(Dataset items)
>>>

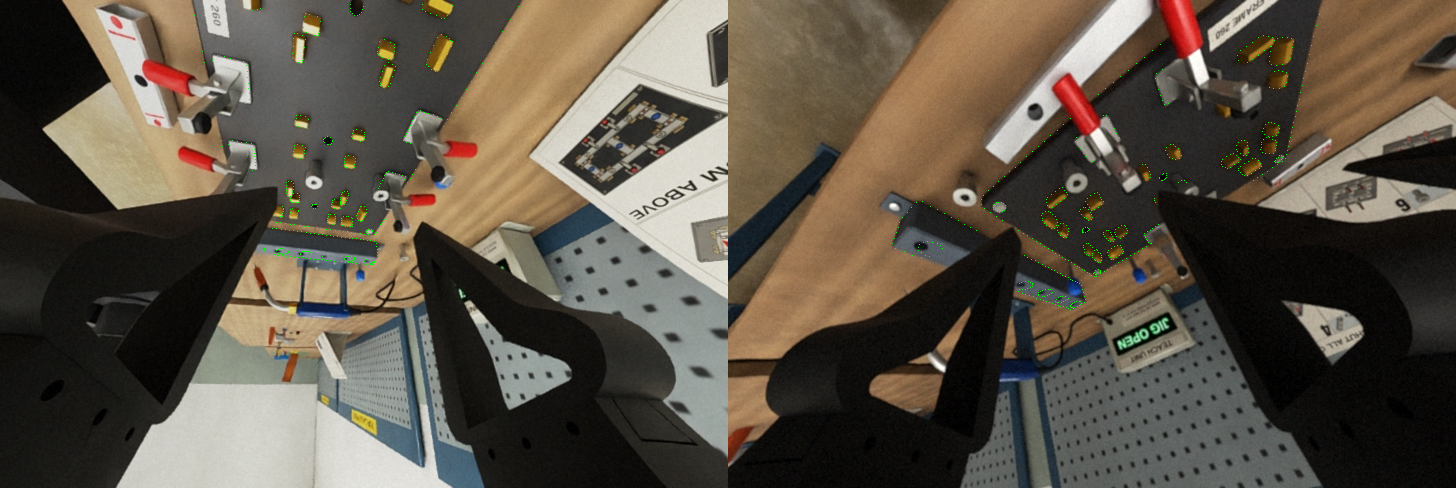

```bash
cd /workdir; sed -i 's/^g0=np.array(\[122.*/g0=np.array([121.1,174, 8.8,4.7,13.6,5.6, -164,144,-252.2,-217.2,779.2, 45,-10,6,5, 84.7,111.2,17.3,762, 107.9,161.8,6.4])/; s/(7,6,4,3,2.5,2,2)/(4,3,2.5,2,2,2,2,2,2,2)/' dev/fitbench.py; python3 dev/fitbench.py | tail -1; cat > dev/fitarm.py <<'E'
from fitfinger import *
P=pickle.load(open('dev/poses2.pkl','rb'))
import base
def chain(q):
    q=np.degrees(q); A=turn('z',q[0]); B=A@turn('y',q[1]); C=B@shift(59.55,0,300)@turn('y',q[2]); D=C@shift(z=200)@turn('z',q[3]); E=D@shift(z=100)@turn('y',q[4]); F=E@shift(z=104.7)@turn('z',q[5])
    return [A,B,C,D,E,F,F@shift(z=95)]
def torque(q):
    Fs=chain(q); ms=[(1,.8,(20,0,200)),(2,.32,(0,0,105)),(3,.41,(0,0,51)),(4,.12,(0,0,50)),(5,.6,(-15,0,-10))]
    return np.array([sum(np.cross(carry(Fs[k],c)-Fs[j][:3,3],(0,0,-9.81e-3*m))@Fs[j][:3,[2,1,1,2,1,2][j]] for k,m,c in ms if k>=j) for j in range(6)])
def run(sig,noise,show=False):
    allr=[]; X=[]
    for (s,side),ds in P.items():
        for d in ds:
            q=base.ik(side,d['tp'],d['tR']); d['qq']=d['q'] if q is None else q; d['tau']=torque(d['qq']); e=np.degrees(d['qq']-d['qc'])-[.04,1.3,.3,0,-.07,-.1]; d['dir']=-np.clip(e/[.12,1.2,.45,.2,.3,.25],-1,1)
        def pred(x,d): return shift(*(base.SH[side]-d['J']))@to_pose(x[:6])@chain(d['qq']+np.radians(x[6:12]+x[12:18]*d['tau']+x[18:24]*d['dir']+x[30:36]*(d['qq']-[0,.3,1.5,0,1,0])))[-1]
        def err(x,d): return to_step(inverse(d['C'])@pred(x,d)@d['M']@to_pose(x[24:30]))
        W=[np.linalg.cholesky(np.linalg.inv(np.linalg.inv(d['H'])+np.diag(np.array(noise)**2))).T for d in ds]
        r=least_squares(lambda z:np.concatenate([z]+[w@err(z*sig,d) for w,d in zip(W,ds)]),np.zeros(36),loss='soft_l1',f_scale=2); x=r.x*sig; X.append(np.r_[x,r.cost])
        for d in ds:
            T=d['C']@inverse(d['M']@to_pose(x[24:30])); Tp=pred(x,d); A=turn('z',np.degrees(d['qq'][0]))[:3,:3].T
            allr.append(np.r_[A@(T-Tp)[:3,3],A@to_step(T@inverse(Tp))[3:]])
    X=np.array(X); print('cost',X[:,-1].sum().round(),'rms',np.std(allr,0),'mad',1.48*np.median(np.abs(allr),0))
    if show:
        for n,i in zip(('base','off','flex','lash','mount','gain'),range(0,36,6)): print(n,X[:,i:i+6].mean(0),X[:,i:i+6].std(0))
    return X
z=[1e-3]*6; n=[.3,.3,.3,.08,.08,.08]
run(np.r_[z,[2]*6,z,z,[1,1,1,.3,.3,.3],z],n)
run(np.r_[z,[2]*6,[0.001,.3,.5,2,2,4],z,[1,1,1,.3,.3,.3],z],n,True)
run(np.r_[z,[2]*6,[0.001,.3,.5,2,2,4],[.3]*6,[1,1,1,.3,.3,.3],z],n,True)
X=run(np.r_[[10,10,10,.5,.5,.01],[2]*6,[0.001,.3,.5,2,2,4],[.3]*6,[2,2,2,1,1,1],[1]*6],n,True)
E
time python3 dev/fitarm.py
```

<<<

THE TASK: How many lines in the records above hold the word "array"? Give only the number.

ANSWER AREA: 4